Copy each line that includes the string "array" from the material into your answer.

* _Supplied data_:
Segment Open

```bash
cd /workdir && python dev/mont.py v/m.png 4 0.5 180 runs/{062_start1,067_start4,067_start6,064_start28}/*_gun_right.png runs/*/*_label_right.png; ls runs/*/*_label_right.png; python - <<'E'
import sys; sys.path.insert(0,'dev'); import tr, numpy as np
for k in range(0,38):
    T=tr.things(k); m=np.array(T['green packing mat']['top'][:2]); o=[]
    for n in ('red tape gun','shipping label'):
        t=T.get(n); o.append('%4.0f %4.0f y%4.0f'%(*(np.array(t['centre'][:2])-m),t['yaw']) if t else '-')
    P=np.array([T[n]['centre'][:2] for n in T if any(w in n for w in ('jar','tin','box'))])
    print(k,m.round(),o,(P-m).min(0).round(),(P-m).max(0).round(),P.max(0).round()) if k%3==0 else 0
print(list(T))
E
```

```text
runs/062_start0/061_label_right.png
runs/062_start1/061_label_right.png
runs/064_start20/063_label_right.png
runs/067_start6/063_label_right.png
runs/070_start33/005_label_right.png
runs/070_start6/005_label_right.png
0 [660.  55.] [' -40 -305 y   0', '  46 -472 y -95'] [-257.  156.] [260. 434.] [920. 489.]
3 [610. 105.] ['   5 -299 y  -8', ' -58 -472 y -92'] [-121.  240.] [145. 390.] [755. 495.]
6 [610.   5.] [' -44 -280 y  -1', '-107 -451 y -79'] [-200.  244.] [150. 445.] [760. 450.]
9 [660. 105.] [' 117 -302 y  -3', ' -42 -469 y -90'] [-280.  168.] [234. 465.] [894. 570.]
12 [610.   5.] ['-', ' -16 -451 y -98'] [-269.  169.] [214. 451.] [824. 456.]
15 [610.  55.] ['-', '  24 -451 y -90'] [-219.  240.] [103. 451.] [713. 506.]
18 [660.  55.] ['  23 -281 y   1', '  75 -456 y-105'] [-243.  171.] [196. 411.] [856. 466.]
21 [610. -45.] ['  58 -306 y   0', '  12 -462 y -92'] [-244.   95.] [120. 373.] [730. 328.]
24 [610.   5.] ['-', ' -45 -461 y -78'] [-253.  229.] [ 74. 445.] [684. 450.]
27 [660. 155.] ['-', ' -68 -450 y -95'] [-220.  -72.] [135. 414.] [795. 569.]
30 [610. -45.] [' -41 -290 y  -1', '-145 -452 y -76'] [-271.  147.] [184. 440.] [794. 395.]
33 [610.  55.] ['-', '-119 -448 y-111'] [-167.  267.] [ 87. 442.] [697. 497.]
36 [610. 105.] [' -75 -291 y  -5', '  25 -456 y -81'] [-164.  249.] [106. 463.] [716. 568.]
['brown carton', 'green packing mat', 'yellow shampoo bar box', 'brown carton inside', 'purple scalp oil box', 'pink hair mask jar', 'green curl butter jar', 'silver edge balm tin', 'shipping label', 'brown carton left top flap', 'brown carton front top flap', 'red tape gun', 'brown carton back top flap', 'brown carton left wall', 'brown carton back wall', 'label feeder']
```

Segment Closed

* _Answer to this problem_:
    T=tr.things(k); m=np.array(T['green packing mat']['top'][:2]); o=[]
        t=T.get(n); o.append('%4.0f %4.0f y%4.0f'%(*(np.array(t['centre'][:2])-m),t['yaw']) if t else '-')
    P=np.array([T[n]['centre'][:2] for n in T if any(w in n for w in ('jar','tin','box'))])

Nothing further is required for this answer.